Четвертым в компании был сержант Кармазов – коренастый мужичок лет тридцати пяти, с близко посаженными глазами и траурно опущенными носогубными складками. Рукопожатие его при знакомстве было твердым, но каким-то отстраненным. Он пребывал в себе, хмурился, кусал губы, искоса поглядывал по сторонам. А еще Зорин подметил, что сержант подтянул кобуру к животу и, в каком бы положении ни оказывался, всегда был готов выхватить табельный «ТТ» – прославленный советский пистолет, обладающий такими чудовищными недостатками, что, если бы его создателя в один прекрасный день репрессировали, никто бы не удивился. Разведчики давно отказались от этого оружия – неудобного, не имеющего полноценного предохранителя, что приводило к многочисленным несчастным случаям.
Зорин помнил, как покойный Новицкий, работавший «на гражданке» в уголовном розыске, рассказывал, что в «Настольной книге следователя» имеется даже глава, в которой рассматривается характерный «самострел» пистолета Токарева от удара. Было множество случаев, когда намеренное преступление выставлялось за случайное происшествие. В НКВД даже вышел приказ о запрете носить пистолет с патроном в патроннике. А еще и плохая фиксация обоймы в рукояти, что в бою частенько приводило к обезоруживанию стрелка. Хорош конфуз: бежишь в атаку, размахивая этой штукой, хочешь выстрелить, а обойму потерял! В общем, фрицы обхохочутся. Разведчики предпочитали «Вальтер», «Парабеллум-08» да офицерские самовзводные наганы образца 1895 года.

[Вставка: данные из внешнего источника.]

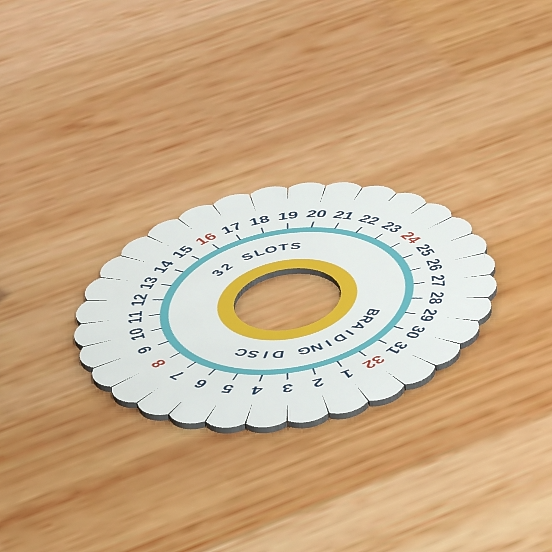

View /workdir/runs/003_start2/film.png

– И что вы так смотрите на старшего лейтенанта? – процедил Яворский, прожигая взглядом Алексея и Вершинина. – Женщин никогда не видели? Не туда смотрите, товарищи бойцы. По сторонам бы лучше глядели. Сидите тут, остолбеневшие…
– Ага, товарищ капитан, ку-ку заело, – согласился Вершинин… и очнулся, пугливо покосился на Зорина – чего, мол, я тут ляпнул?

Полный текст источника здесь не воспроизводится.